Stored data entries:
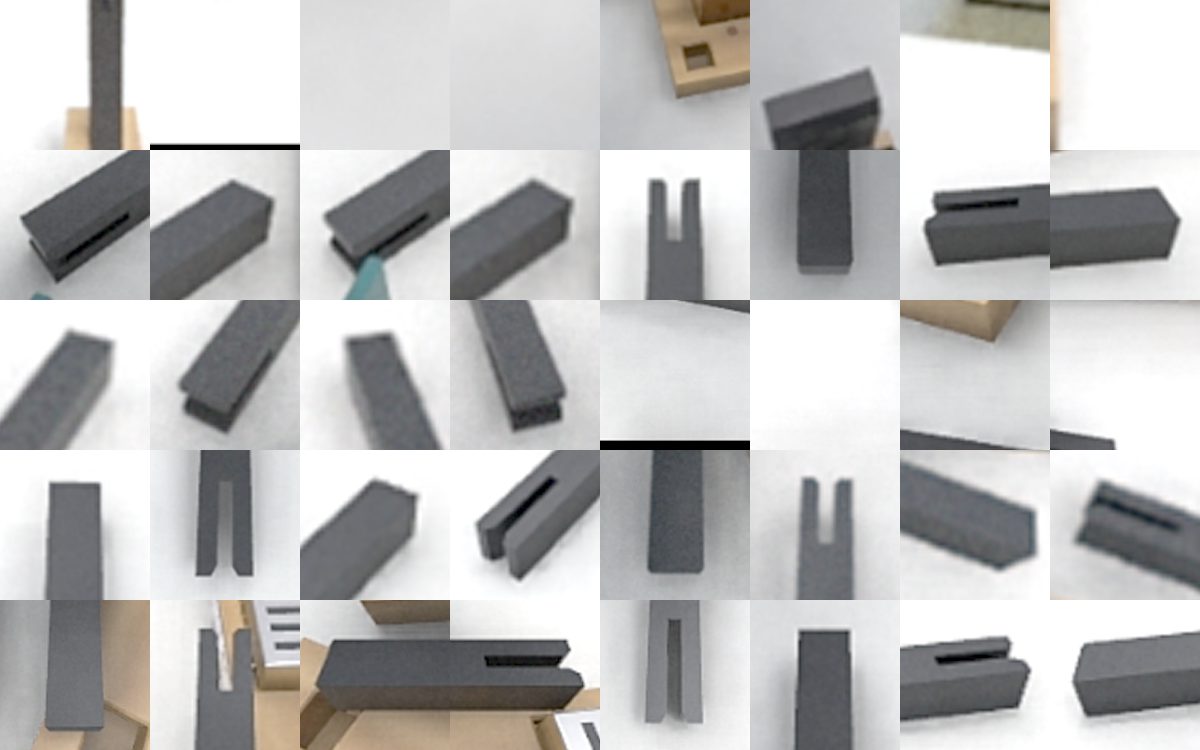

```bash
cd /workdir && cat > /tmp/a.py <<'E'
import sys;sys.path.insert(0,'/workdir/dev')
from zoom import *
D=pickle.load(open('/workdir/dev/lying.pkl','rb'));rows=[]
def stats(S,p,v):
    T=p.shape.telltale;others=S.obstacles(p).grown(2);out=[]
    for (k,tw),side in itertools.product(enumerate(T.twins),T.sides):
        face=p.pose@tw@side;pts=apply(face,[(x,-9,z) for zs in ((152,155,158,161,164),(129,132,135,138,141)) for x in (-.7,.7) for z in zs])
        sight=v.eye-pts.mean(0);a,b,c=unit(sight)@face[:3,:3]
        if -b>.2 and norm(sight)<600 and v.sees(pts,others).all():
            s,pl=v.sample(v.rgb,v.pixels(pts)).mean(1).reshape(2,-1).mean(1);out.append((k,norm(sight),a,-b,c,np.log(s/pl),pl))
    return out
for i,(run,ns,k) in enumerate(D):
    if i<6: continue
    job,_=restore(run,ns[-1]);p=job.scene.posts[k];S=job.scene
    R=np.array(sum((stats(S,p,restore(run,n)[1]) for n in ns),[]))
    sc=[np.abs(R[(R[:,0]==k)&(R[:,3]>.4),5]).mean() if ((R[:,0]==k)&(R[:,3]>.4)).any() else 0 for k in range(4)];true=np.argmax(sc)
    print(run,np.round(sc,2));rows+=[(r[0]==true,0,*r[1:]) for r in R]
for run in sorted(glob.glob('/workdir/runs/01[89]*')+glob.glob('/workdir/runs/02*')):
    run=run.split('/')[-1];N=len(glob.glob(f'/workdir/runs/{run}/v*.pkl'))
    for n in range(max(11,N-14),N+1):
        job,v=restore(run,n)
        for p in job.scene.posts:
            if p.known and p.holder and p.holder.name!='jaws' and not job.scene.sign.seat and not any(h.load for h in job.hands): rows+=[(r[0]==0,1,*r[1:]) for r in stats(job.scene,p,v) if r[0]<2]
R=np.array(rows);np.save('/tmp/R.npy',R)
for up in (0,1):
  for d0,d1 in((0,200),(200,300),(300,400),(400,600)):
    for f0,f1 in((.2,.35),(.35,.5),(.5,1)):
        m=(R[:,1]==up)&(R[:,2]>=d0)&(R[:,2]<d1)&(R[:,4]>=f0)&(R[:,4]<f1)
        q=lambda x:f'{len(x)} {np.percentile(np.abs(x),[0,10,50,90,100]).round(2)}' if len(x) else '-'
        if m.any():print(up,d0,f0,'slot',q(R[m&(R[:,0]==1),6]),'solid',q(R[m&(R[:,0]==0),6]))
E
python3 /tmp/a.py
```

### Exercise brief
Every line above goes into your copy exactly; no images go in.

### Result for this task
```bash
cd /workdir && cat > /tmp/a.py <<'E'
import sys;sys.path.insert(0,'/workdir/dev')
from zoom import *
D=pickle.load(open('/workdir/dev/lying.pkl','rb'));rows=[]
def stats(S,p,v):
    T=p.shape.telltale;others=S.obstacles(p).grown(2);out=[]
    for (k,tw),side in itertools.product(enumerate(T.twins),T.sides):
        face=p.pose@tw@side;pts=apply(face,[(x,-9,z) for zs in ((152,155,158,161,164),(129,132,135,138,141)) for x in (-.7,.7) for z in zs])
        sight=v.eye-pts.mean(0);a,b,c=unit(sight)@face[:3,:3]
        if -b>.2 and norm(sight)<600 and v.sees(pts,others).all():
            s,pl=v.sample(v.rgb,v.pixels(pts)).mean(1).reshape(2,-1).mean(1);out.append((k,norm(sight),a,-b,c,np.log(s/pl),pl))
    return out
for i,(run,ns,k) in enumerate(D):
    if i<6: continue
    job,_=restore(run,ns[-1]);p=job.scene.posts[k];S=job.scene
    R=np.array(sum((stats(S,p,restore(run,n)[1]) for n in ns),[]))
    sc=[np.abs(R[(R[:,0]==k)&(R[:,3]>.4),5]).mean() if ((R[:,0]==k)&(R[:,3]>.4)).any() else 0 for k in range(4)];true=np.argmax(sc)
    print(run,np.round(sc,2));rows+=[(r[0]==true,0,*r[1:]) for r in R]
for run in sorted(glob.glob('/workdir/runs/01[89]*')+glob.glob('/workdir/runs/02*')):
    run=run.split('/')[-1];N=len(glob.glob(f'/workdir/runs/{run}/v*.pkl'))
    for n in range(max(11,N-14),N+1):
        job,v=restore(run,n)
        for p in job.scene.posts:
            if p.known and p.holder and p.holder.name!='jaws' and not job.scene.sign.seat and not any(h.load for h in job.hands): rows+=[(r[0]==0,1,*r[1:]) for r in stats(job.scene,p,v) if r[0]<2]
R=np.array(rows);np.save('/tmp/R.npy',R)
for up in (0,1):
  for d0,d1 in((0,200),(200,300),(300,400),(400,600)):
    for f0,f1 in((.2,.35),(.35,.5),(.5,1)):
        m=(R[:,1]==up)&(R[:,2]>=d0)&(R[:,2]<d1)&(R[:,4]>=f0)&(R[:,4]<f1)
        q=lambda x:f'{len(x)} {np.percentile(np.abs(x),[0,10,50,90,100]).round(2)}' if len(x) else '-'
        if m.any():print(up,d0,f0,'slot',q(R[m&(R[:,0]==1),6]),'solid',q(R[m&(R[:,0]==0),6]))
E
python3 /tmp/a.py
```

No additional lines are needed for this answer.